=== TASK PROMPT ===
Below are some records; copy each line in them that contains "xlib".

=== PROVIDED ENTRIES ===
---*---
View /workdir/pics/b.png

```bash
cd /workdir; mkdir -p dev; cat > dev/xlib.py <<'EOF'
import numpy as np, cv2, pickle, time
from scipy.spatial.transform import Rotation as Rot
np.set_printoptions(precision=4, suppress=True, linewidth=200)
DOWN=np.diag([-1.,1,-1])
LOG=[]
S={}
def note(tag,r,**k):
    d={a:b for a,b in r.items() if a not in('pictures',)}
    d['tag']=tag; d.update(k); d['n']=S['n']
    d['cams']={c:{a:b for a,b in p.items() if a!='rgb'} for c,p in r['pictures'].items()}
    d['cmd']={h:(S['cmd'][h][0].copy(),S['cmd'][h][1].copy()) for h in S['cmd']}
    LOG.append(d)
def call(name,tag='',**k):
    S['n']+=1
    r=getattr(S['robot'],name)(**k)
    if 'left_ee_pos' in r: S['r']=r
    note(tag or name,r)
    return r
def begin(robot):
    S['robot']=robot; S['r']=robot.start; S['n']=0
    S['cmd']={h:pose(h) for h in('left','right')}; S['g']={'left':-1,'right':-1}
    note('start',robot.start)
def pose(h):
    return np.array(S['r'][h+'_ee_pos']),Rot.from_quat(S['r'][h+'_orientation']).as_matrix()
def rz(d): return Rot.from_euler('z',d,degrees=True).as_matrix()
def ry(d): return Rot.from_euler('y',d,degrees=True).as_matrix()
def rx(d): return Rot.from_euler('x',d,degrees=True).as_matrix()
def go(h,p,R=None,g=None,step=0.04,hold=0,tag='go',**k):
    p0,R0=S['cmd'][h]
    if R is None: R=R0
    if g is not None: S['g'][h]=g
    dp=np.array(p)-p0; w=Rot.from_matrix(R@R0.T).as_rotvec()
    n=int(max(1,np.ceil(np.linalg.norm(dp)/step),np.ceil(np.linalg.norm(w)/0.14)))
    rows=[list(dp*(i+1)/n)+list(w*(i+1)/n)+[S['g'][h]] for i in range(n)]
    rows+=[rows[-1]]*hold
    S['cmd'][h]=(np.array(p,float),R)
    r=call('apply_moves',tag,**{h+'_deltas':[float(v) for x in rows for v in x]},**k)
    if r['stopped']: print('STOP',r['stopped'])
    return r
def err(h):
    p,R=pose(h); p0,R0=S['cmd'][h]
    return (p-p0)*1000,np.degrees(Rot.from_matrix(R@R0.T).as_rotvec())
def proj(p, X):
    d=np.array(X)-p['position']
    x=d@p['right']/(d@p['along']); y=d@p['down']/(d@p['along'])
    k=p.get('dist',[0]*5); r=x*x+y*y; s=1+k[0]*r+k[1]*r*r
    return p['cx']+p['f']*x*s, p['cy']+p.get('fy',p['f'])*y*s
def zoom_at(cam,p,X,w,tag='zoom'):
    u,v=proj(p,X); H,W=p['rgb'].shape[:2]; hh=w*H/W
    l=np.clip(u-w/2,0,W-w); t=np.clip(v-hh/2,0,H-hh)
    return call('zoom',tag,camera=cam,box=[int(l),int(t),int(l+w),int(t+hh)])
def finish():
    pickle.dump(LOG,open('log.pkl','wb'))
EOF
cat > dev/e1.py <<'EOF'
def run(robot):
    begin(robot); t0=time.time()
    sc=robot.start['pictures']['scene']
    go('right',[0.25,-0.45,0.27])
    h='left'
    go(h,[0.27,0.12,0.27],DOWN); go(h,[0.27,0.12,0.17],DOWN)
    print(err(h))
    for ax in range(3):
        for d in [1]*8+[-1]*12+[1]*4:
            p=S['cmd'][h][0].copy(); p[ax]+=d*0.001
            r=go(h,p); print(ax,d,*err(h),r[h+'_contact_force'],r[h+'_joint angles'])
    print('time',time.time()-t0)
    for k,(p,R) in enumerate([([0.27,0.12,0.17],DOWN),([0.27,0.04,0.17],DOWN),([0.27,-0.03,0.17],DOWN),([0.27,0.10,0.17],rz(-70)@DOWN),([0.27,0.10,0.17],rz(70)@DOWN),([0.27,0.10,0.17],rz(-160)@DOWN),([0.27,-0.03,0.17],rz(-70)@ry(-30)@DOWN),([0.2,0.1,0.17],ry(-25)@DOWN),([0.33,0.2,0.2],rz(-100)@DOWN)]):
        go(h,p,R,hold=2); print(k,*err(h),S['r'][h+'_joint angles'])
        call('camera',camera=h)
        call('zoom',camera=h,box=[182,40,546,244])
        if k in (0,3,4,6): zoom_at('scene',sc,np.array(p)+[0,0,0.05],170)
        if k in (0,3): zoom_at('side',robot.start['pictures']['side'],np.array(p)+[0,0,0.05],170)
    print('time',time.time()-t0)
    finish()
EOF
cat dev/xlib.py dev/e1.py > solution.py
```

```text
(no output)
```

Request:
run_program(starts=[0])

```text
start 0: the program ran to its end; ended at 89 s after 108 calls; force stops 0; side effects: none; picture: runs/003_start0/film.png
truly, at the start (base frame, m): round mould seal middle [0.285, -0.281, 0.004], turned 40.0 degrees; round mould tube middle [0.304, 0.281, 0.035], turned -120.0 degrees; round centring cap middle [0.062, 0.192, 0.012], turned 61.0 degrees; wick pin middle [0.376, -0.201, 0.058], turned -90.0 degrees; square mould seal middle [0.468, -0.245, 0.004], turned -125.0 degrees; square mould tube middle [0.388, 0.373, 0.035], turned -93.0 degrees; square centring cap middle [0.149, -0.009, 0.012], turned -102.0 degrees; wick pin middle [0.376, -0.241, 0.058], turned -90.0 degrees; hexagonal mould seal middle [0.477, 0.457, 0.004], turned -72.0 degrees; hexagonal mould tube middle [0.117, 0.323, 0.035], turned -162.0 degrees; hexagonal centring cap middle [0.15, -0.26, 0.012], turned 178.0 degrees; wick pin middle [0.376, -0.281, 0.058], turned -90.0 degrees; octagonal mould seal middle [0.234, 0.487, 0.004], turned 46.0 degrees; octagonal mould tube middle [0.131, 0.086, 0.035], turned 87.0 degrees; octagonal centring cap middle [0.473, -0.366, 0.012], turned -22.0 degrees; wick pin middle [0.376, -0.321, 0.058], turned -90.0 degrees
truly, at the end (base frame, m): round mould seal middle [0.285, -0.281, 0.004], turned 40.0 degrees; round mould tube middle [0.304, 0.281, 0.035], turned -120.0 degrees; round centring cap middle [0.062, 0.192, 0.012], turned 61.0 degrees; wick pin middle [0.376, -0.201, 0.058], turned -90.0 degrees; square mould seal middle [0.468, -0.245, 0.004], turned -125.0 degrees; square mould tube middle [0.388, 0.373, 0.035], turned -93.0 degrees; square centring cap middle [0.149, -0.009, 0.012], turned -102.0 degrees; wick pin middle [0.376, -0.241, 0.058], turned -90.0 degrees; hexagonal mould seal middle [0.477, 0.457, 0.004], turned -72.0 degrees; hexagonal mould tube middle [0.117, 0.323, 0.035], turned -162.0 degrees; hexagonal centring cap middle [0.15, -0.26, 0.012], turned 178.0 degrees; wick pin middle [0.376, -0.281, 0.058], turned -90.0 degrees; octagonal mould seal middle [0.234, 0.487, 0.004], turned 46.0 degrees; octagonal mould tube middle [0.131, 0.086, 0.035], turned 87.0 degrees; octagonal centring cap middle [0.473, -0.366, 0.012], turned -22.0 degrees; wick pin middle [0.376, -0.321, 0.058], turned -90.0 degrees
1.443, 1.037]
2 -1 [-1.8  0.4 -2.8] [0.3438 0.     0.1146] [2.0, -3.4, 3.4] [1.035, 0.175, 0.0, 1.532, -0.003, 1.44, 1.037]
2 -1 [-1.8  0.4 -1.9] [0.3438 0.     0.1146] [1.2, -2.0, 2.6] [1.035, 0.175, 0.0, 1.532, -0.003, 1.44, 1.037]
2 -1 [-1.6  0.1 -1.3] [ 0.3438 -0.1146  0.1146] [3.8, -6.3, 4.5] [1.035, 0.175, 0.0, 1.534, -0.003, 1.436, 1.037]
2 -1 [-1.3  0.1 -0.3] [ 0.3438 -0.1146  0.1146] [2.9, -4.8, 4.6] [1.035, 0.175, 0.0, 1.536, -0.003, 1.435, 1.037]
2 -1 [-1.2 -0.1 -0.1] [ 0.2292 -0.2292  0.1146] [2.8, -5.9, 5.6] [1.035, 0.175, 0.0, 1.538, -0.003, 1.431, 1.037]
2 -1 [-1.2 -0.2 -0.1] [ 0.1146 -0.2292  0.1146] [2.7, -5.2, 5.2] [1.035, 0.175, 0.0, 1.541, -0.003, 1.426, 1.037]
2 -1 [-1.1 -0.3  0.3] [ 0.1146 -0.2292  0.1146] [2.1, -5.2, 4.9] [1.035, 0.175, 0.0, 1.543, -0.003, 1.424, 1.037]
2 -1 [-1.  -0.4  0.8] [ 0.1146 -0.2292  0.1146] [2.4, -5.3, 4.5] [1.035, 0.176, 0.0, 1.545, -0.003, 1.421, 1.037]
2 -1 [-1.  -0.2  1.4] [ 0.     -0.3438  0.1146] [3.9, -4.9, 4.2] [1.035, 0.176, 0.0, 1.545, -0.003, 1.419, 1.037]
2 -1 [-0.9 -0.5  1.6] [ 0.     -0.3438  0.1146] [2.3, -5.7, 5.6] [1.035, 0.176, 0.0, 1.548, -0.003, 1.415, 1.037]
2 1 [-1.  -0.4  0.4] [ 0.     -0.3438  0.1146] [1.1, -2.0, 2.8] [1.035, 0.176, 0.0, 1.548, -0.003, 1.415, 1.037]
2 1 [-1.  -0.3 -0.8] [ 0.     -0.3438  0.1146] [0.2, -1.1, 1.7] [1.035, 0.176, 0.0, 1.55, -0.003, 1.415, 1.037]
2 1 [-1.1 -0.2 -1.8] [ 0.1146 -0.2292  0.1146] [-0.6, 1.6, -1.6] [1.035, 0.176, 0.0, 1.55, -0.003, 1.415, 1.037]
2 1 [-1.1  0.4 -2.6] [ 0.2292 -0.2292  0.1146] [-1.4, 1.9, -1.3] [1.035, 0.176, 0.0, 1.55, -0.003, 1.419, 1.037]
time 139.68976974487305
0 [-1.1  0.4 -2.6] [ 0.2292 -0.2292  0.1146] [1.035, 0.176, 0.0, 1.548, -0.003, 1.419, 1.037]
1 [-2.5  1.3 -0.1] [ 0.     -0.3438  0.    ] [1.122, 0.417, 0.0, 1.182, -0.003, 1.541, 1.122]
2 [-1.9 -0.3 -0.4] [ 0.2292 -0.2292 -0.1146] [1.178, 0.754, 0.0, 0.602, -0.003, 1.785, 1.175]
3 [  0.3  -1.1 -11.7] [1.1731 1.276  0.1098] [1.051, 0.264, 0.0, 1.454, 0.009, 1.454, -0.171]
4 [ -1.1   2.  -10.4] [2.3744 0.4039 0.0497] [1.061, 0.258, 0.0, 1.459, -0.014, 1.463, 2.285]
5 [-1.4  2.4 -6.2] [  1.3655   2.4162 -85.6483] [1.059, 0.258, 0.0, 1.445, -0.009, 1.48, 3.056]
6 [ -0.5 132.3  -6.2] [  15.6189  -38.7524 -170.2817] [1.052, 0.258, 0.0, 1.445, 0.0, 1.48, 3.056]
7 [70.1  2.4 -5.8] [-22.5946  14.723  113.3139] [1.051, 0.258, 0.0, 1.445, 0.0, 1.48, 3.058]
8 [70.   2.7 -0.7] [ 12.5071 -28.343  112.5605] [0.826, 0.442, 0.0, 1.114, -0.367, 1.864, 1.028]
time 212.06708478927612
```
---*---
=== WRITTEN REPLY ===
cd /workdir; mkdir -p dev; cat > dev/xlib.py <<'EOF'
cat dev/xlib.py dev/e1.py > solution.py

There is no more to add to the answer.